Cell type-specific genes show striking and distinct patterns of spatial expression in the mouse brain

• Published in: Proceedings of the National Academy of Sciences - PNAS Vol. 110; no. 8; pp. 3095 - 3100
• Main Authors: Ko, Younhee, Ament, Seth A., Eddy, James A., Caballero, Juan, Earls, John C., Hood, Leroy, Price, Nathan D.
• Format: Journal Article
• Language: English
• Published: Washington, DC National Academy of Sciences 19.02.2013; National Acad Sciences
• Subjects: adults; Animals; Astrocytes; Biological and medical sciences; Biological markers; Biological Sciences; biomarkers; Biomarkers - metabolism; Blood; Brain; Brain - cytology; Brain - metabolism; Cells; diagnostic techniques; Fundamental and applied biological sciences. Psychology; Gene expression; Gene Expression Profiling; gene expression regulation; Genes; In Situ Hybridization; Mice; Nervous system diseases; Neuroglia; Neurons; Neurons - metabolism; Oligodendroglia; ontogeny; Rodents; Transcriptome; transcriptomics; Vertebrates: nervous system and sense organs; Vertebrata; Mammalia; Mouse; Animal; Rodentia; Central nervous system; Encephalon
• ISSN: 0027-8424; 1091-6490; 1091-6490
• DOI: 10.1073/pnas.1222897110

To characterize gene expression patterns in the regional subdivisions of the mammalian brain, we integrated spatial gene expression patterns from the Allen Brain Atlas for the adult mouse with panels of cell type-specific genes for neurons, astrocytes, and oligodendrocytes from previously published transcriptome profiling experiments.

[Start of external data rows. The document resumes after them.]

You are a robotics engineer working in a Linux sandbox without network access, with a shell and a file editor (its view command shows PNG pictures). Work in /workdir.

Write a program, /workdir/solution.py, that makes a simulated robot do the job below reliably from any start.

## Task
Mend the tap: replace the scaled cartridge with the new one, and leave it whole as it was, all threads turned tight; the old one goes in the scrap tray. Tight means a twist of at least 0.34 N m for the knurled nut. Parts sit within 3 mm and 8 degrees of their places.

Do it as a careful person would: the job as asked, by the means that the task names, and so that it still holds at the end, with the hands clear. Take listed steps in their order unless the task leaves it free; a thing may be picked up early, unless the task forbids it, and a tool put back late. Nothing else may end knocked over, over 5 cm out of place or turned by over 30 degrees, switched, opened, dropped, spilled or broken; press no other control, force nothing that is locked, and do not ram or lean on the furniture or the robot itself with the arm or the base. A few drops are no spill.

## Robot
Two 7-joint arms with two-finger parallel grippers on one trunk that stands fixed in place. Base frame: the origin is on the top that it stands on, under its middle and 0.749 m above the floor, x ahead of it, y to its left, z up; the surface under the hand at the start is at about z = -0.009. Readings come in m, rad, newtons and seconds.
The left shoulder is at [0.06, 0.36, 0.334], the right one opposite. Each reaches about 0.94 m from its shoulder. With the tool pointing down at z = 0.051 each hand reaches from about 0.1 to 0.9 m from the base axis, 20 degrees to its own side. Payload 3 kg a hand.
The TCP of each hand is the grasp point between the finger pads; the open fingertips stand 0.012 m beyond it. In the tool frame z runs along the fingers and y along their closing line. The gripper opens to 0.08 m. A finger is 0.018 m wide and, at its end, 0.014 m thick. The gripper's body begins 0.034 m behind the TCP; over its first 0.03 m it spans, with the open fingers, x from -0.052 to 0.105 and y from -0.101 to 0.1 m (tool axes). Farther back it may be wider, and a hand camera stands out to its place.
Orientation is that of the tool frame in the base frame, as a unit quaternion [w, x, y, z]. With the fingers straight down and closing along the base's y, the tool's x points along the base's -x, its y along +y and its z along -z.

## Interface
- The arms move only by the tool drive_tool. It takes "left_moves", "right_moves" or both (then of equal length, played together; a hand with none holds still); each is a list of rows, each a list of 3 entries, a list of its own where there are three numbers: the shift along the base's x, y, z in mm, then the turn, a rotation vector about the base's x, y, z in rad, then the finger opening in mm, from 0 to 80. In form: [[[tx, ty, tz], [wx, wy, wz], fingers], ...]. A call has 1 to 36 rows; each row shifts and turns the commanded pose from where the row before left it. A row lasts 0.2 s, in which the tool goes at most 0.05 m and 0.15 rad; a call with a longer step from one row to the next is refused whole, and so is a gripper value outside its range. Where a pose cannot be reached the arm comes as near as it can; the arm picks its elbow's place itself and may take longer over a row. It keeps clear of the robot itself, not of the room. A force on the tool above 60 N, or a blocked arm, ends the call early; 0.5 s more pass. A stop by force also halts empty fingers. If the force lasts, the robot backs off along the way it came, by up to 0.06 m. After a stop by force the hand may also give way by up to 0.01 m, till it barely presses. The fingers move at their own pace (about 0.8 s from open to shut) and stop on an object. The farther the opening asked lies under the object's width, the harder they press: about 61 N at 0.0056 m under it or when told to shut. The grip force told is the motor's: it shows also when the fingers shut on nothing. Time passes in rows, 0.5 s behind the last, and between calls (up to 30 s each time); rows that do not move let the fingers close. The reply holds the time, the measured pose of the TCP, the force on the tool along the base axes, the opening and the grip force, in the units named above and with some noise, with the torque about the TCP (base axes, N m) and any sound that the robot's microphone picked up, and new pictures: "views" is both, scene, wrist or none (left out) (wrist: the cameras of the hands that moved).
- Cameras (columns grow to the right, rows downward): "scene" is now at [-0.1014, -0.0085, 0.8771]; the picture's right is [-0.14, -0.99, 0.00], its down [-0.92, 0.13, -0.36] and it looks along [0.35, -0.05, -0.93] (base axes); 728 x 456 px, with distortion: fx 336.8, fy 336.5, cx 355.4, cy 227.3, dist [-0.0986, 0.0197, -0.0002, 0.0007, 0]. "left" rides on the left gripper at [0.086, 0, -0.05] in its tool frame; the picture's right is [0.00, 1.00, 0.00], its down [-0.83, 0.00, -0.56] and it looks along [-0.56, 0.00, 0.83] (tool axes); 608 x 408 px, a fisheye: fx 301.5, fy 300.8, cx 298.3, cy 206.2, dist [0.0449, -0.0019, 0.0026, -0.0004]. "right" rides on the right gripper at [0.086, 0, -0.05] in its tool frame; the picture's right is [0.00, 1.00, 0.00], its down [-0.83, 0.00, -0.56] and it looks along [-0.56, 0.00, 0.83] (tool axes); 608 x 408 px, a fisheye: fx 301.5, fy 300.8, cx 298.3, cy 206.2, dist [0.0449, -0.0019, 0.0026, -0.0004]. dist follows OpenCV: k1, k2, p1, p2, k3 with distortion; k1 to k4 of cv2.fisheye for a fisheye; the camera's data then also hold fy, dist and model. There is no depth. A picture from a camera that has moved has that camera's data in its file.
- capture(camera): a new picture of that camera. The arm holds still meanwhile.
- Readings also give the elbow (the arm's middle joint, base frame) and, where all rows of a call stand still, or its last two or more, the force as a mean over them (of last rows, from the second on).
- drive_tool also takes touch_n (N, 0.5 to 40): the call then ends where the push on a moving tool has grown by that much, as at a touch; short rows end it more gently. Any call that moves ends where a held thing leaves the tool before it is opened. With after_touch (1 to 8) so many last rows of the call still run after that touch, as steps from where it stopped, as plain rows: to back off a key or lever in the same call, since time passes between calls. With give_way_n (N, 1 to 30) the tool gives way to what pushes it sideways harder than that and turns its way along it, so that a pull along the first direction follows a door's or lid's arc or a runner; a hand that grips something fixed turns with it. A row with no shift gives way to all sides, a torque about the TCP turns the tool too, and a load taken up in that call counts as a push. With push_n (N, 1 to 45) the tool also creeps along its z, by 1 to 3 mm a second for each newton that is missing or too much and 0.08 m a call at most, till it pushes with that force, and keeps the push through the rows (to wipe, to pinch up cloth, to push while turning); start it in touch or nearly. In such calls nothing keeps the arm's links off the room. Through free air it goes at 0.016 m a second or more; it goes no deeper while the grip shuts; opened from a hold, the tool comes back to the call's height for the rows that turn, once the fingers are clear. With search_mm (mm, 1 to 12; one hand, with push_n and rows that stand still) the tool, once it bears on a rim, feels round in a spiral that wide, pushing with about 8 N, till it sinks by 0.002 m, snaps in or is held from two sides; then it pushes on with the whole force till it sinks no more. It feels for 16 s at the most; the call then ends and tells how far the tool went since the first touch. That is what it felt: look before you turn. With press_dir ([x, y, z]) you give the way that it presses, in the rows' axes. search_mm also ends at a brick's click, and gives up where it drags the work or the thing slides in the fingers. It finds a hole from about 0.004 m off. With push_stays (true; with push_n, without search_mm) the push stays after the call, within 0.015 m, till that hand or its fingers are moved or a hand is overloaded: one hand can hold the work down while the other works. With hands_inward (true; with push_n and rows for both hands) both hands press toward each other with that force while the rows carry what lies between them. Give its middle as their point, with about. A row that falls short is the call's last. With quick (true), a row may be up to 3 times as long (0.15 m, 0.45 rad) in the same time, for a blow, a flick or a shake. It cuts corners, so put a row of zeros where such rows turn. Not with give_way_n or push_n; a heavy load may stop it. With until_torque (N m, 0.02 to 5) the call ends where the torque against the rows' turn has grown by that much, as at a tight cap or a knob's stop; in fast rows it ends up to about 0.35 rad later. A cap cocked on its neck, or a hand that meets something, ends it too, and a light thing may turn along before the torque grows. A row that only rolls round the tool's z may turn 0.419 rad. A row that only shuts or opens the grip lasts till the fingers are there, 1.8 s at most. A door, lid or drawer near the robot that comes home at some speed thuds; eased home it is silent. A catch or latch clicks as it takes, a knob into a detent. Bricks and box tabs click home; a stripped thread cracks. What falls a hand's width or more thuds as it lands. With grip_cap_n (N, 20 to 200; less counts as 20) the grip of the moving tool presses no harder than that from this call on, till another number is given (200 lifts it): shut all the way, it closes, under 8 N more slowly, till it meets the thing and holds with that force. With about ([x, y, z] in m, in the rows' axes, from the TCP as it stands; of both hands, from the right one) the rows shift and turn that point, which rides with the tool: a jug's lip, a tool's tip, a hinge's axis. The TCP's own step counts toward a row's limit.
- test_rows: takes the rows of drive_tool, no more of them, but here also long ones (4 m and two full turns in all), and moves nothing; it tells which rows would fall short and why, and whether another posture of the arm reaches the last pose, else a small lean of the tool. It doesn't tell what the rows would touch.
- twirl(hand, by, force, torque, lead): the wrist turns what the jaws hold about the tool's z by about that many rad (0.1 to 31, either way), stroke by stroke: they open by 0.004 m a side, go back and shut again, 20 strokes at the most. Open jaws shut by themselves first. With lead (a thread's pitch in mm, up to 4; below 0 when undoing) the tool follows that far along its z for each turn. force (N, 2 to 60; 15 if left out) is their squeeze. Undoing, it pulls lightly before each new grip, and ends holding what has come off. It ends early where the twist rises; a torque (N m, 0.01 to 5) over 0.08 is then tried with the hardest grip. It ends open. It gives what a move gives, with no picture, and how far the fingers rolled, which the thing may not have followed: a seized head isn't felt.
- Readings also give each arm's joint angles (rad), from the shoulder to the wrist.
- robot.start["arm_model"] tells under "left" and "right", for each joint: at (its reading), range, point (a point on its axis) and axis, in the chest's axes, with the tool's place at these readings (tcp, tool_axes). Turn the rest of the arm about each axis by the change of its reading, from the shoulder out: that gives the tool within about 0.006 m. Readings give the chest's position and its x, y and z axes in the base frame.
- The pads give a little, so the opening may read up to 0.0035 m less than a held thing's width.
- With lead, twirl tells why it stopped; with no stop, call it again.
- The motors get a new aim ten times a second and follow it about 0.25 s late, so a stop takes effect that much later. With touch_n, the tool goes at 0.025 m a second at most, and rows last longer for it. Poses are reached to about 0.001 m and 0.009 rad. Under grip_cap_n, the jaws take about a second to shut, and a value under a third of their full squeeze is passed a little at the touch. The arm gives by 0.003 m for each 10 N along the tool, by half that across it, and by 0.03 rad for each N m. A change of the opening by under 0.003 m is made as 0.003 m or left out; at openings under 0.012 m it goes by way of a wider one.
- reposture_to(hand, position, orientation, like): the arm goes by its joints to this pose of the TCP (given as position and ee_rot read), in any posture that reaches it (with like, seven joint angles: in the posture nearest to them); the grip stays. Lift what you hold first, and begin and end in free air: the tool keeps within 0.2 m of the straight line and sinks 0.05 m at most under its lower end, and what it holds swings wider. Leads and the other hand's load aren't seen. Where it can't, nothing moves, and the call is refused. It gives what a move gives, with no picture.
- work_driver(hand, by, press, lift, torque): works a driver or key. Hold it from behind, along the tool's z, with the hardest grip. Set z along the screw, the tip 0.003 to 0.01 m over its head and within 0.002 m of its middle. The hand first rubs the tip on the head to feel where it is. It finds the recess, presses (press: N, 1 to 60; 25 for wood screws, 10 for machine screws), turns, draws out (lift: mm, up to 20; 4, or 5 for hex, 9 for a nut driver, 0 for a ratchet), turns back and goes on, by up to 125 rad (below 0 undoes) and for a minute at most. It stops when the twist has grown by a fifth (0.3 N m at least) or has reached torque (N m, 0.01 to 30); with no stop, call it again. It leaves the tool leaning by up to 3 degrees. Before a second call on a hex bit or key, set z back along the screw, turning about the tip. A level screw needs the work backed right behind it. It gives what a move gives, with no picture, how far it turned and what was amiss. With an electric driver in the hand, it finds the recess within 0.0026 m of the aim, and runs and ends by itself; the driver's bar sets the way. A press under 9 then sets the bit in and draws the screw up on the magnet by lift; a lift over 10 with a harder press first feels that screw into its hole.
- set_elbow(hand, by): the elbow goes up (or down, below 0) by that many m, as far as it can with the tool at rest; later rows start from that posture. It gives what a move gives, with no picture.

We found that the combined spatial expression patterns of 170 neuron-specific transcripts revealed strikingly clear and symmetrical signatures for most of the brain’s major subdivisions. Moreover, the brain expression spatial signatures correspond to anatomical structures and may even reflect developmental ontogeny. Spatial expression profiles of astrocyte- and oligodendrocyte-specific genes also revealed regional differences; these defined fewer regions and were less distinct but still symmetrical in the coronal plane. Follow-up analysis suggested that region-based clustering of neuron-specific genes was related to (i) a combination of individual genes with restricted expression patterns, (ii) region-specific differences in the relative expression of functional groups of genes, and (iii) regional differences in neuronal density. Products from some of these neuron-specific genes are present in peripheral blood, raising the possibility that they could reflect the activities of disease- or injury-perturbed networks and collectively function as biomarkers for clinical disease diagnostics.